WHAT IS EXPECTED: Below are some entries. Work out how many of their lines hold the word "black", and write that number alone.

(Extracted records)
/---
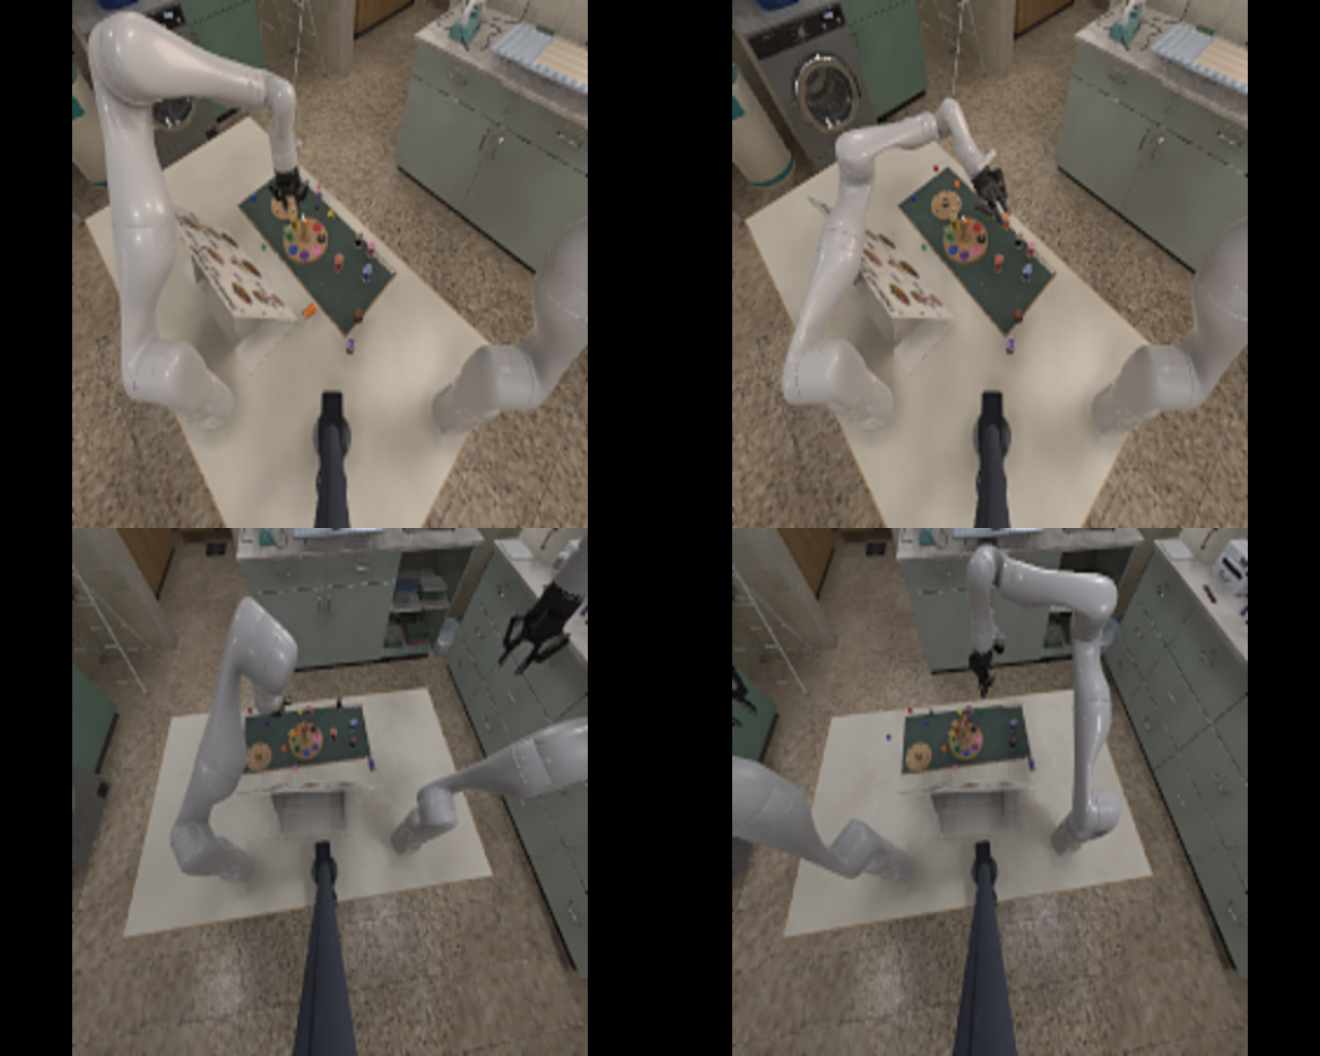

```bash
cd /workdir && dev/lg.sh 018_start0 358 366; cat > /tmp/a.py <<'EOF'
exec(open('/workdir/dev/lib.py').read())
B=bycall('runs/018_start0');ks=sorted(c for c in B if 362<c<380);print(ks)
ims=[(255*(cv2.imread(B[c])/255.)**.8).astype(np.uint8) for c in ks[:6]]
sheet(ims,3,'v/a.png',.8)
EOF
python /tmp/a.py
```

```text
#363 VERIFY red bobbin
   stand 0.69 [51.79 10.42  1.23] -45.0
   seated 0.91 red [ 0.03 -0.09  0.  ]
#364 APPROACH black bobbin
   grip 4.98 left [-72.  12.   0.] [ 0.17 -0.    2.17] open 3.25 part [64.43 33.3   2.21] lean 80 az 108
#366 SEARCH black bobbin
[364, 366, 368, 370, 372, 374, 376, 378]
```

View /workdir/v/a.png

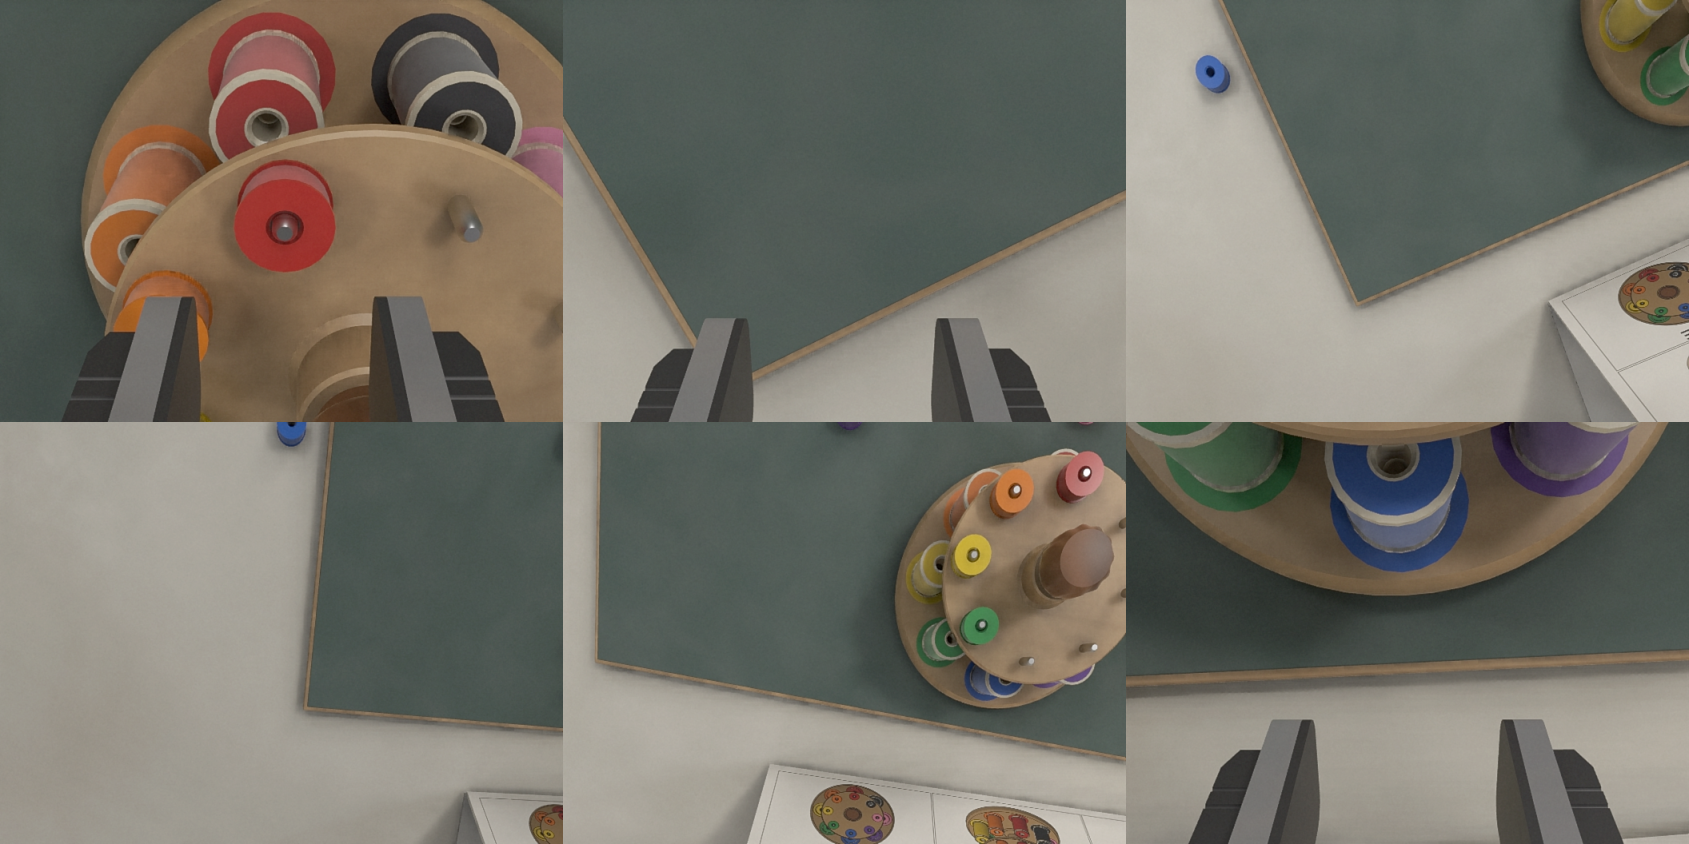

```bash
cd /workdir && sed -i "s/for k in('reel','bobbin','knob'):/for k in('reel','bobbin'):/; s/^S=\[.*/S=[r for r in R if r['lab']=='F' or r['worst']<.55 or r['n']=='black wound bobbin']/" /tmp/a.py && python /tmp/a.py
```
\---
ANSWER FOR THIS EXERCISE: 3